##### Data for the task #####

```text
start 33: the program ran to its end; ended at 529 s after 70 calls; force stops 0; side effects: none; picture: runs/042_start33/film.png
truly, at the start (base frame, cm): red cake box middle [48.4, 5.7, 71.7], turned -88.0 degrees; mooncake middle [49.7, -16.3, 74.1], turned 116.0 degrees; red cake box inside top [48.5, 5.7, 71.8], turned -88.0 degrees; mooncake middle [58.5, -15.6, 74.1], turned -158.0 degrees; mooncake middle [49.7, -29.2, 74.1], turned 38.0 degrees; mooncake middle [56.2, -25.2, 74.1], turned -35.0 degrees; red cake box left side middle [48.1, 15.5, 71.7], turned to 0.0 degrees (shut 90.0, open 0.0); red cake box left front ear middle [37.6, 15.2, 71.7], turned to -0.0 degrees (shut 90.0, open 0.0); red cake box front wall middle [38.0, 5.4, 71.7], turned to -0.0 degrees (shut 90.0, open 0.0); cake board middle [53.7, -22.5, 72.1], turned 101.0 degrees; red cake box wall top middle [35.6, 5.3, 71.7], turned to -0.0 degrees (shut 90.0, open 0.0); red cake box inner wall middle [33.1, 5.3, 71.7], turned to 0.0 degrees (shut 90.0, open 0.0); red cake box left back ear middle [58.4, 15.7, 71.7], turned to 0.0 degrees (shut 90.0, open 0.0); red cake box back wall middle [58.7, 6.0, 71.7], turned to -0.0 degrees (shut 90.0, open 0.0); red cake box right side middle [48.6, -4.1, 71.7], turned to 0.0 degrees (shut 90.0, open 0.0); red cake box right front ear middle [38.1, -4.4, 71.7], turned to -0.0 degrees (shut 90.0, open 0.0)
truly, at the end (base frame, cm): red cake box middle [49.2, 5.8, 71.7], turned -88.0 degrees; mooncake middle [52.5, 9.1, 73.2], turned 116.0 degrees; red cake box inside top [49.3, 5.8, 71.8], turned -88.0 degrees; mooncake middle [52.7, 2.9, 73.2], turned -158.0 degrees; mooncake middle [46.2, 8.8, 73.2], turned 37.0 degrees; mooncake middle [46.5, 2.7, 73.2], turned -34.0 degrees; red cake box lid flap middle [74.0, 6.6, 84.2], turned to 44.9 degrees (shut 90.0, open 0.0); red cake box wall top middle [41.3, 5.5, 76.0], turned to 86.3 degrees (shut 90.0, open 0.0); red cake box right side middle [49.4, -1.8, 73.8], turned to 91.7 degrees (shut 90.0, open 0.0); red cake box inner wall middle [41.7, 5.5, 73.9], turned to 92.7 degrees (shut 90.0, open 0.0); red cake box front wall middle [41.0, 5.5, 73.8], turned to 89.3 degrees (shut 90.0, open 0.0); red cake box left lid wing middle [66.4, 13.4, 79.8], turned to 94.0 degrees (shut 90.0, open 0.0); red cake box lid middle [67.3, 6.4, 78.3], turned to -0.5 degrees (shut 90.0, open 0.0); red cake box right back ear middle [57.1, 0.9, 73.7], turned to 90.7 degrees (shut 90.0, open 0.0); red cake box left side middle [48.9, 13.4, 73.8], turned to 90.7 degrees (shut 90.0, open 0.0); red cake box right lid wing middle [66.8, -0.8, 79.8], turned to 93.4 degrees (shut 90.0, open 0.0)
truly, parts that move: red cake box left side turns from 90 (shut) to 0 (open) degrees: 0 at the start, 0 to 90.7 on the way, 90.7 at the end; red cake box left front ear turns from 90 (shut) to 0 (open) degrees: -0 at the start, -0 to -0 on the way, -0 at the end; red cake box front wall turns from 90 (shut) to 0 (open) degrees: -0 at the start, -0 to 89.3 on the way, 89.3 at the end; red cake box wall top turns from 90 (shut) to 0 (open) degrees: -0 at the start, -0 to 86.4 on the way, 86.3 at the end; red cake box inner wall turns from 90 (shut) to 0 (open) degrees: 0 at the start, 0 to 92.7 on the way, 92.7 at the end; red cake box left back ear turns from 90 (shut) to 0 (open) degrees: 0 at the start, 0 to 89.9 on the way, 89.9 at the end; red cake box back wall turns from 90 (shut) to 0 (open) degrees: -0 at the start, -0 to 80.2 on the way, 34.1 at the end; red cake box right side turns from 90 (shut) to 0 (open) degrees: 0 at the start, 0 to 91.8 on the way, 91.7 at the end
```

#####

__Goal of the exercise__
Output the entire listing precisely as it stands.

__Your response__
```text
start 33: the program ran to its end; ended at 529 s after 70 calls; force stops 0; side effects: none; picture: runs/042_start33/film.png
truly, at the start (base frame, cm): red cake box middle [48.4, 5.7, 71.7], turned -88.0 degrees; mooncake middle [49.7, -16.3, 74.1], turned 116.0 degrees; red cake box inside top [48.5, 5.7, 71.8], turned -88.0 degrees; mooncake middle [58.5, -15.6, 74.1], turned -158.0 degrees; mooncake middle [49.7, -29.2, 74.1], turned 38.0 degrees; mooncake middle [56.2, -25.2, 74.1], turned -35.0 degrees; red cake box left side middle [48.1, 15.5, 71.7], turned to 0.0 degrees (shut 90.0, open 0.0); red cake box left front ear middle [37.6, 15.2, 71.7], turned to -0.0 degrees (shut 90.0, open 0.0); red cake box front wall middle [38.0, 5.4, 71.7], turned to -0.0 degrees (shut 90.0, open 0.0); cake board middle [53.7, -22.5, 72.1], turned 101.0 degrees; red cake box wall top middle [35.6, 5.3, 71.7], turned to -0.0 degrees (shut 90.0, open 0.0); red cake box inner wall middle [33.1, 5.3, 71.7], turned to 0.0 degrees (shut 90.0, open 0.0); red cake box left back ear middle [58.4, 15.7, 71.7], turned to 0.0 degrees (shut 90.0, open 0.0); red cake box back wall middle [58.7, 6.0, 71.7], turned to -0.0 degrees (shut 90.0, open 0.0); red cake box right side middle [48.6, -4.1, 71.7], turned to 0.0 degrees (shut 90.0, open 0.0); red cake box right front ear middle [38.1, -4.4, 71.7], turned to -0.0 degrees (shut 90.0, open 0.0)
truly, at the end (base frame, cm): red cake box middle [49.2, 5.8, 71.7], turned -88.0 degrees; mooncake middle [52.5, 9.1, 73.2], turned 116.0 degrees; red cake box inside top [49.3, 5.8, 71.8], turned -88.0 degrees; mooncake middle [52.7, 2.9, 73.2], turned -158.0 degrees; mooncake middle [46.2, 8.8, 73.2], turned 37.0 degrees; mooncake middle [46.5, 2.7, 73.2], turned -34.0 degrees; red cake box lid flap middle [74.0, 6.6, 84.2], turned to 44.9 degrees (shut 90.0, open 0.0); red cake box wall top middle [41.3, 5.5, 76.0], turned to 86.3 degrees (shut 90.0, open 0.0); red cake box right side middle [49.4, -1.8, 73.8], turned to 91.7 degrees (shut 90.0, open 0.0); red cake box inner wall middle [41.7, 5.5, 73.9], turned to 92.7 degrees (shut 90.0, open 0.0); red cake box front wall middle [41.0, 5.5, 73.8], turned to 89.3 degrees (shut 90.0, open 0.0); red cake box left lid wing middle [66.4, 13.4, 79.8], turned to 94.0 degrees (shut 90.0, open 0.0); red cake box lid middle [67.3, 6.4, 78.3], turned to -0.5 degrees (shut 90.0, open 0.0); red cake box right back ear middle [57.1, 0.9, 73.7], turned to 90.7 degrees (shut 90.0, open 0.0); red cake box left side middle [48.9, 13.4, 73.8], turned to 90.7 degrees (shut 90.0, open 0.0); red cake box right lid wing middle [66.8, -0.8, 79.8], turned to 93.4 degrees (shut 90.0, open 0.0)
truly, parts that move: red cake box left side turns from 90 (shut) to 0 (open) degrees: 0 at the start, 0 to 90.7 on the way, 90.7 at the end; red cake box left front ear turns from 90 (shut) to 0 (open) degrees: -0 at the start, -0 to -0 on the way, -0 at the end; red cake box front wall turns from 90 (shut) to 0 (open) degrees: -0 at the start, -0 to 89.3 on the way, 89.3 at the end; red cake box wall top turns from 90 (shut) to 0 (open) degrees: -0 at the start, -0 to 86.4 on the way, 86.3 at the end; red cake box inner wall turns from 90 (shut) to 0 (open) degrees: 0 at the start, 0 to 92.7 on the way, 92.7 at the end; red cake box left back ear turns from 90 (shut) to 0 (open) degrees: 0 at the start, 0 to 89.9 on the way, 89.9 at the end; red cake box back wall turns from 90 (shut) to 0 (open) degrees: -0 at the start, -0 to 80.2 on the way, 34.1 at the end; red cake box right side turns from 90 (shut) to 0 (open) degrees: 0 at the start, 0 to 91.8 on the way, 91.7 at the end
```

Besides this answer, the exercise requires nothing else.